Esta ligazón primera con el Creador, este vínculo especial con que somos
llamados y amados por Dios, Isabel y Zacarías lo prolongan en vida de su niño,
porque su corazón ha sido iluminado de manera profética. Esto conlleva que
aquello que Juan ya era, en esencia, podrá llegarlo a ser, en forma (o en
persona). Del mismo modo, padres y madres, nuestro cometido no es sólo el de
procurar una educación, un bienestar, una alimentación… a nuestros hijos e
hijas, sino también el de procurar ligar (de alguna manera) aquel nombre con el
que somos conocidos por Dios y que está gravado en el corazón. Por tanto, hay
todo un trabajo de sensibilización espiritual para descubrir el nexo, la misión
y el llamado de cada uno no aquí, sino en Dios.

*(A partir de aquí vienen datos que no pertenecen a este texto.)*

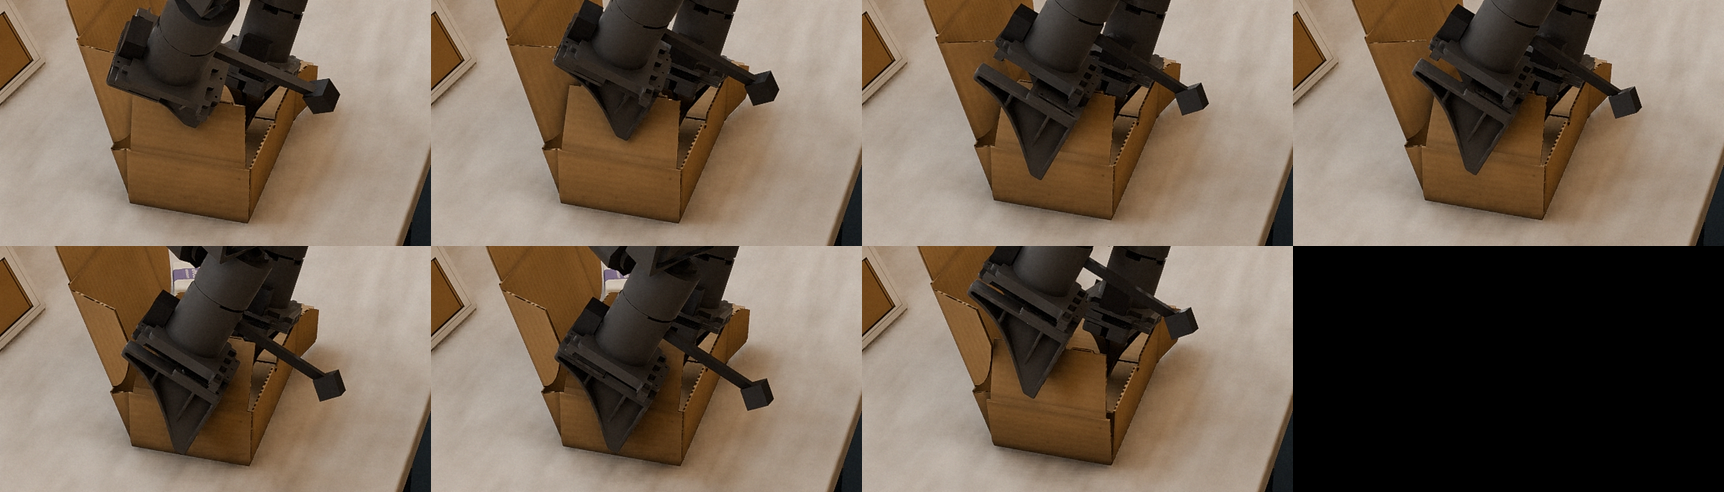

Esto, pues, implica algo más de lo que son las obligaciones, los deberes,
la comunicación, o todo aquello que podamos dar a nuestros hijos. Porque si no
los conocemos como son conocidos por Dios, nuestra lengua siempre estará
sujeta, y seremos como este Zacarías mudo, cuyas palabras, actos, vida… no se
escuchan.
Que aprendamos a descubrir ese primer nombre de amor desde el que
somos creados.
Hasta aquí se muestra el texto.